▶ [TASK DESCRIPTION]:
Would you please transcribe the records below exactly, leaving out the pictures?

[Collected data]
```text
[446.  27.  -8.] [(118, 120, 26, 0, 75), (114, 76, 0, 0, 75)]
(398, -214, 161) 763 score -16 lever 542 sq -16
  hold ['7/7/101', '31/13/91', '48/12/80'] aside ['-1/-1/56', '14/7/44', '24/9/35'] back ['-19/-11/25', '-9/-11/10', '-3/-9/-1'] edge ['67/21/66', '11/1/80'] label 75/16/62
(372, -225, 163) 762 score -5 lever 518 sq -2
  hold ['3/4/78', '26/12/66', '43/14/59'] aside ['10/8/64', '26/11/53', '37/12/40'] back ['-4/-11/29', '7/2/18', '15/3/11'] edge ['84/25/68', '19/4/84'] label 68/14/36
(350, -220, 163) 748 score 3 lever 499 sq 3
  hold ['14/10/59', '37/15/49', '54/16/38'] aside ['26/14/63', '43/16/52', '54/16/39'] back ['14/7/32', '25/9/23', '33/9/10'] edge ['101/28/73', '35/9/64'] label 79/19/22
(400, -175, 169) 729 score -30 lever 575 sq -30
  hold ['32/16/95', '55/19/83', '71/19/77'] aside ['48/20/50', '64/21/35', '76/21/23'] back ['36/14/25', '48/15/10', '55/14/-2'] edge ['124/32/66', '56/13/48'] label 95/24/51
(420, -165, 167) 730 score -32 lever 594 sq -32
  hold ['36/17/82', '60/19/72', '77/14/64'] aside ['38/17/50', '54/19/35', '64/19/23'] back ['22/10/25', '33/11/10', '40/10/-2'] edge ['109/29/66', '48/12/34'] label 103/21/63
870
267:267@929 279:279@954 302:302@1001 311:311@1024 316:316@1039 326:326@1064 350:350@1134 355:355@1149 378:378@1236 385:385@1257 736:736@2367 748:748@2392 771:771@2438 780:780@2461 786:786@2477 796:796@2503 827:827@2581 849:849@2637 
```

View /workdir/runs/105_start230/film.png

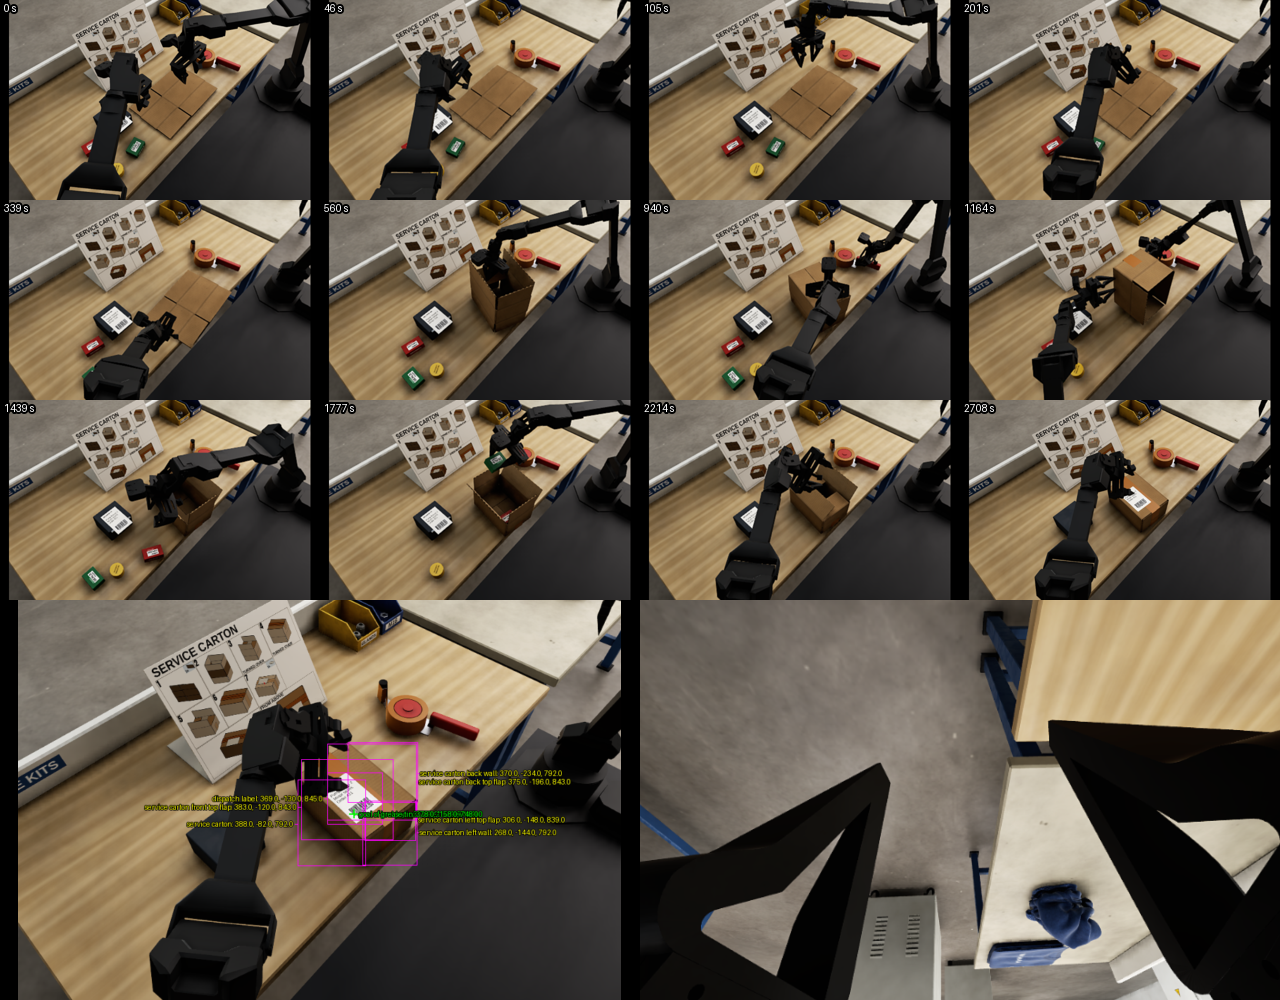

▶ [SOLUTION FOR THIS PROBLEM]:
```text
[446.  27.  -8.] [(118, 120, 26, 0, 75), (114, 76, 0, 0, 75)]
(398, -214, 161) 763 score -16 lever 542 sq -16
  hold ['7/7/101', '31/13/91', '48/12/80'] aside ['-1/-1/56', '14/7/44', '24/9/35'] back ['-19/-11/25', '-9/-11/10', '-3/-9/-1'] edge ['67/21/66', '11/1/80'] label 75/16/62
(372, -225, 163) 762 score -5 lever 518 sq -2
  hold ['3/4/78', '26/12/66', '43/14/59'] aside ['10/8/64', '26/11/53', '37/12/40'] back ['-4/-11/29', '7/2/18', '15/3/11'] edge ['84/25/68', '19/4/84'] label 68/14/36
(350, -220, 163) 748 score 3 lever 499 sq 3
  hold ['14/10/59', '37/15/49', '54/16/38'] aside ['26/14/63', '43/16/52', '54/16/39'] back ['14/7/32', '25/9/23', '33/9/10'] edge ['101/28/73', '35/9/64'] label 79/19/22
(400, -175, 169) 729 score -30 lever 575 sq -30
  hold ['32/16/95', '55/19/83', '71/19/77'] aside ['48/20/50', '64/21/35', '76/21/23'] back ['36/14/25', '48/15/10', '55/14/-2'] edge ['124/32/66', '56/13/48'] label 95/24/51
(420, -165, 167) 730 score -32 lever 594 sq -32
  hold ['36/17/82', '60/19/72', '77/14/64'] aside ['38/17/50', '54/19/35', '64/19/23'] back ['22/10/25', '33/11/10', '40/10/-2'] edge ['109/29/66', '48/12/34'] label 103/21/63
870
267:267@929 279:279@954 302:302@1001 311:311@1024 316:316@1039 326:326@1064 350:350@1134 355:355@1149 378:378@1236 385:385@1257 736:736@2367 748:748@2392 771:771@2438 780:780@2461 786:786@2477 796:796@2503 827:827@2581 849:849@2637 
```

View /workdir/runs/105_start230/film.png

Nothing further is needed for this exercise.